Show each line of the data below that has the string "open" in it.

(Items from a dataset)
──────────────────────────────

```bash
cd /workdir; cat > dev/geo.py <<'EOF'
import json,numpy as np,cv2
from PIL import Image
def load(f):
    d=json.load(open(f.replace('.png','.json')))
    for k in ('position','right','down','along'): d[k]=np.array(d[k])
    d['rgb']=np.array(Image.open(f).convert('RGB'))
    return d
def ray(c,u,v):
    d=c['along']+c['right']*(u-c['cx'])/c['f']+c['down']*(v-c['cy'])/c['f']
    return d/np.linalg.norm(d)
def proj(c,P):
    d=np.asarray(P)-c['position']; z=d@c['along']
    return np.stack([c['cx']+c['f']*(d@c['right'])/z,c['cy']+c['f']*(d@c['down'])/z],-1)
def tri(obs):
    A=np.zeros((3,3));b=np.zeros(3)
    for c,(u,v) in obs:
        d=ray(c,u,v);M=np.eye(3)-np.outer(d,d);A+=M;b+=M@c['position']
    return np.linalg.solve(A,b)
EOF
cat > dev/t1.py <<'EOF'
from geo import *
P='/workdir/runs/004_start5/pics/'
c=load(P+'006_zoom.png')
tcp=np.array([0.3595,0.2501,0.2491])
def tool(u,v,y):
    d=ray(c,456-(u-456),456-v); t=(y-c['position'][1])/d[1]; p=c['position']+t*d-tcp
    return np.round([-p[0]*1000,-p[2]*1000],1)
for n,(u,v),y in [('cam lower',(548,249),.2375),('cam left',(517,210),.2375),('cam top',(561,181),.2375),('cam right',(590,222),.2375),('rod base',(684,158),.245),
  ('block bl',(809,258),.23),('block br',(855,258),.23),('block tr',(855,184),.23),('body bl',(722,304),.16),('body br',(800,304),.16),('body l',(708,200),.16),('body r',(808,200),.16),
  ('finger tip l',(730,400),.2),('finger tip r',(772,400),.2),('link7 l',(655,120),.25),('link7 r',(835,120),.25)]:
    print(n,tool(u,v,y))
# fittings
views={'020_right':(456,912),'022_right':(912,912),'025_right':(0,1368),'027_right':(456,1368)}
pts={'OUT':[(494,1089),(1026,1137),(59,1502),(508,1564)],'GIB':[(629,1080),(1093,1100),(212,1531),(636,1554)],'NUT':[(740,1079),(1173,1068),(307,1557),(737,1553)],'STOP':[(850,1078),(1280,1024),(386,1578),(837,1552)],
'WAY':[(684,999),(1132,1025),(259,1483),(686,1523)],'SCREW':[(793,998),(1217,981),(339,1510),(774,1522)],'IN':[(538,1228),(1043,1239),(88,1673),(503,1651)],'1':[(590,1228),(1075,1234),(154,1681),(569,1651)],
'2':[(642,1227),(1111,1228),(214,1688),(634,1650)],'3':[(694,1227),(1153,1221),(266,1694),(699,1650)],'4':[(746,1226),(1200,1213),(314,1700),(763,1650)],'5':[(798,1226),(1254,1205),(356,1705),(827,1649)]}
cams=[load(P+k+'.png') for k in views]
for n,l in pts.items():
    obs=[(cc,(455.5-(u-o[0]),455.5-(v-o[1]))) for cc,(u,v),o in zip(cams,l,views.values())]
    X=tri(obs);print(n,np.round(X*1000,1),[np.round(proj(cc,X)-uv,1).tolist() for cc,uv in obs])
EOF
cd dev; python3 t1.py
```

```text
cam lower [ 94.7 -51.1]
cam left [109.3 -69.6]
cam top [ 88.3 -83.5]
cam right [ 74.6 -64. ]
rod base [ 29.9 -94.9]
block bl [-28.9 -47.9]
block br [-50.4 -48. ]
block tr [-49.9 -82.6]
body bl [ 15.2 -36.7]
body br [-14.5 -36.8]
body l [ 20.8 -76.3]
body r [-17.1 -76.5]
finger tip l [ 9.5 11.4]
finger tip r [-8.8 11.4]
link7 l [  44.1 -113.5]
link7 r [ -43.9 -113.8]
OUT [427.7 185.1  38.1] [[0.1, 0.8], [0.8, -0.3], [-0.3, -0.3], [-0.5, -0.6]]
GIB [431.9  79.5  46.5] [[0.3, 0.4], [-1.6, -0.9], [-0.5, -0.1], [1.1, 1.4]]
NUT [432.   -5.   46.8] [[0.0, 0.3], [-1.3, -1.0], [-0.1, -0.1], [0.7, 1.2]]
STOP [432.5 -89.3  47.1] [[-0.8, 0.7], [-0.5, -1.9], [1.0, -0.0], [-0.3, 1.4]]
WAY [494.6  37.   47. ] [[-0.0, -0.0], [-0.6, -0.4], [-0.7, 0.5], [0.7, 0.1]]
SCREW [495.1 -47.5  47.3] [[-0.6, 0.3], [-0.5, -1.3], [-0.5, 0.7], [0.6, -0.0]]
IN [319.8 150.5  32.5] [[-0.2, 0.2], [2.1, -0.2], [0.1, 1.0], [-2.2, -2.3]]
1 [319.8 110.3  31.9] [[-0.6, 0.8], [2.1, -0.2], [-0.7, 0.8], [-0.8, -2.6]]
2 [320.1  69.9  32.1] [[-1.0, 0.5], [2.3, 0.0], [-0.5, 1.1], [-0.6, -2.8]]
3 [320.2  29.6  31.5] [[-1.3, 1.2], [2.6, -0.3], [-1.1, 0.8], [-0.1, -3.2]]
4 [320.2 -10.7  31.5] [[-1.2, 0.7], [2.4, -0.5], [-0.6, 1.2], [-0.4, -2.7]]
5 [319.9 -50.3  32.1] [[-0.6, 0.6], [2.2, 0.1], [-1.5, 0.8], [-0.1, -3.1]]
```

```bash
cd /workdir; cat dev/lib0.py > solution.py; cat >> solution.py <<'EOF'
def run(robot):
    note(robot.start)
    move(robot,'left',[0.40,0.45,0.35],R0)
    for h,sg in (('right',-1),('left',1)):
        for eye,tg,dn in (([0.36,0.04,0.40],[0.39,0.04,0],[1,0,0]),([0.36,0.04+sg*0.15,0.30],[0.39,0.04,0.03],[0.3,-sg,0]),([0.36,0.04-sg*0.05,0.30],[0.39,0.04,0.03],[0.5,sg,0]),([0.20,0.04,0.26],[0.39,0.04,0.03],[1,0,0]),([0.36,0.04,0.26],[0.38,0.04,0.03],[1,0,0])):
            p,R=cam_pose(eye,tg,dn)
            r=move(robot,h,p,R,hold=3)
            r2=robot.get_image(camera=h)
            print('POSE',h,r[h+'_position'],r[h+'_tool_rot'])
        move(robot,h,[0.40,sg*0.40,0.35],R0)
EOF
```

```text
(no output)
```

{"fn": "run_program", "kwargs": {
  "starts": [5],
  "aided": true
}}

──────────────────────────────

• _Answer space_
    d=json.load(open(f.replace('.png','.json')))
    d['rgb']=np.array(Image.open(f).convert('RGB'))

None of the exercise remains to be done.